Now, with the USPSTF is recommending against screening for prostate cancer, gas is about to be poured on the proverbial fire.
Recently, the New York Times Magazine published a lengthy piece on the issue, perhaps not coincidentally, perfectly timed with the Task Force’s announcement.
In 2009, advocates for breast cancer screening were up in arms, with the Task Force recommending that mammograms for women between the ages of 40 and 49 were optional, and decision individually made between patients and providers.
This time, the recommendation against prostate cancer screening is more forceful, and is bound to not only be politicized, but attacked by specialists and prostate cancer survivors.
Prostate cancer screening is most commonly performed by a blood test testing for the prostate specific antigen, or PSA. But the test is not without its risks:
From 1986 through 2005, one million men received surgery, radiation therapy or both who would not have been treated without a P.S.A. test, according to the task force. Among them, at least 5,000 died soon after surgery and 10,000 to 70,000 suffered serious complications. Half had persistent blood in their semen, and 200,000 to 300,000 suffered impotence, incontinence or both. As a result of these complications, the man who developed the test, Dr. Richard J. Ablin, has called its widespread use a “public health disaster.”
I wrote in the New York Times earlier this year that Medicare should stop paying for PSA screening in men over the age of 75, mainly because PSA isn’t good enough to detect which prostate cancers are dangerous, or not. There is no conclusive data showing PSA saves lives.
But statistics don’t resonate. In fact, prostate cancer screening supporters are already lining up in force to tell their inspiring stories of prostate cancer survival:
Advocates for those with prostate cancer promised to fight the recommendation.
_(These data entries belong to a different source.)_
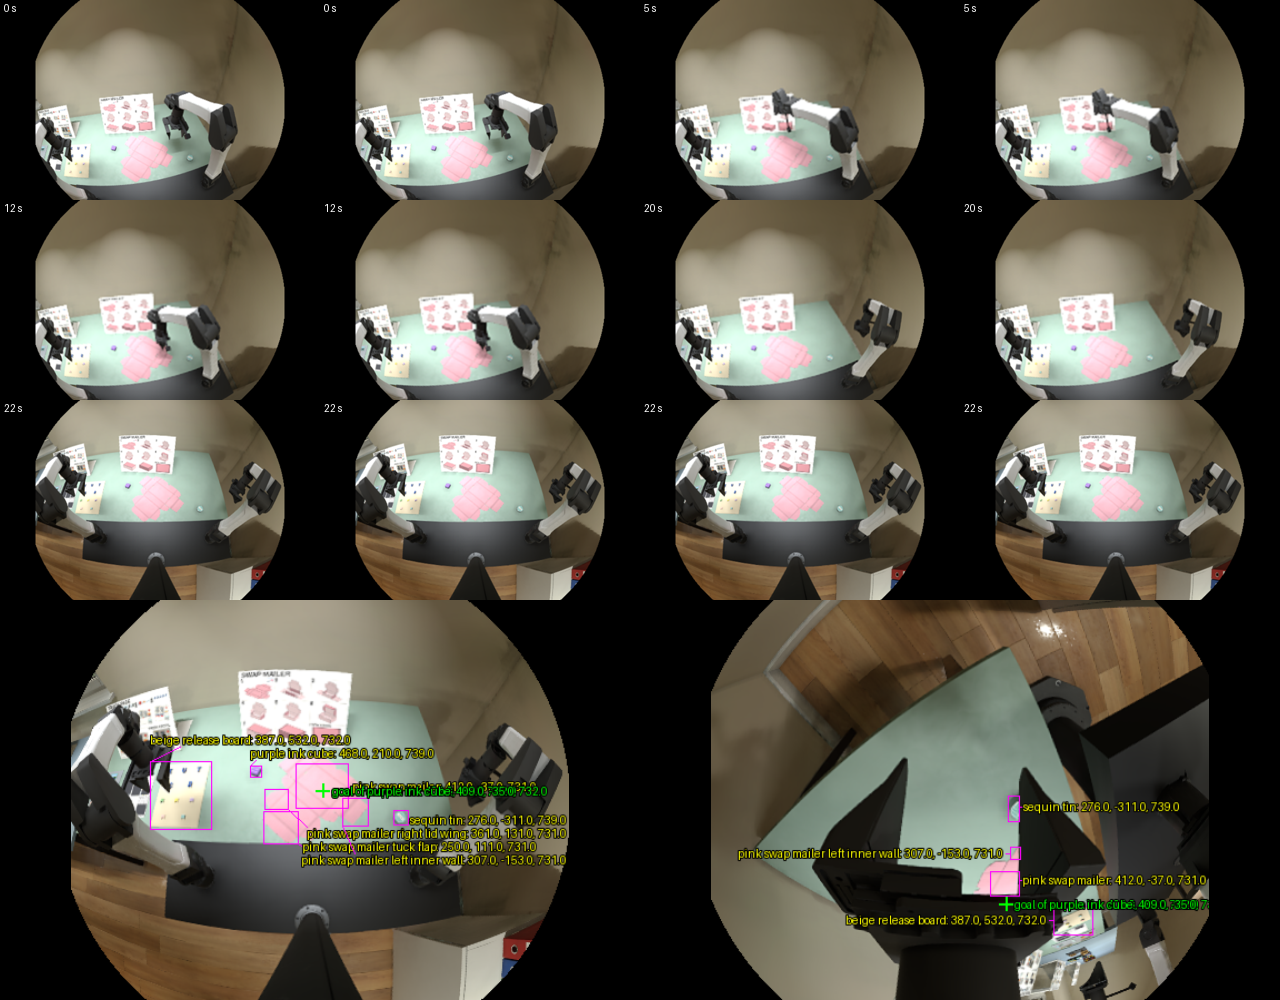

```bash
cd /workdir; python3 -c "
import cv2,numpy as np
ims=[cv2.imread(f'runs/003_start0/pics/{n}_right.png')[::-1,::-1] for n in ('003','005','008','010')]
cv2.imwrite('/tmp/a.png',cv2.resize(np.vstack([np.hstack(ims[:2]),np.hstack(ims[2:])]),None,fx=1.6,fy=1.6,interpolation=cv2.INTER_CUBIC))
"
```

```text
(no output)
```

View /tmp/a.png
Baseball’s Joe Torre, the financier Michael Milken and Rudolph W. Giuliani, the former New York City mayor, are among tens of thousands of men who believe a P.S.A. test saved their lives.
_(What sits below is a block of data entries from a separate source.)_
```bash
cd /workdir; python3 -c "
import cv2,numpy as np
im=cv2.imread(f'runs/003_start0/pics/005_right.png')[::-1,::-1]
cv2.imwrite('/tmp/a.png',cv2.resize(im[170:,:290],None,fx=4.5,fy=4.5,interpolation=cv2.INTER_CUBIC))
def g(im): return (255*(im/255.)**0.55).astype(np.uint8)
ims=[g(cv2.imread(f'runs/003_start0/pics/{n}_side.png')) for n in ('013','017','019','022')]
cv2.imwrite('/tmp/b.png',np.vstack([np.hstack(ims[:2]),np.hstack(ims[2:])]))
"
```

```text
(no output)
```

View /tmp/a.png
To combat this, Task Force advocates will need to put a human face on the complications stemming from prostate cancer. Something like this:
[National Cancer Institute researcher Otis] Brawley tells the story of a patient who had surgery and then underwent radiation, which left him with severe damage to both his rectum and ureter. “He had every side effect known to man,” Brawley says. “He had a bag for urine, a bag for stool, he was a terrible mess, in and out of the hospital with infections.” The man died six years after his surgery, from an overwhelming infection. Yet cancer statistics would list such a man as a success story, Brawley says, “because he survived past the five-year mark.” Would an untreated prostate cancer have killed him within six years, too? There is simply no way to know.
Politicians and celebrities will use their poignant stories to powerfully attack the recommendations. Evidence-based supporters will need more than cold terms like “number needed to treat” and “absolute risk reduction.”
Without stories of their own, the Task Force recommendations will be vilified in the arena of public opinion, despite having the studies on their side. In today’s health care environment, emotion trumps data.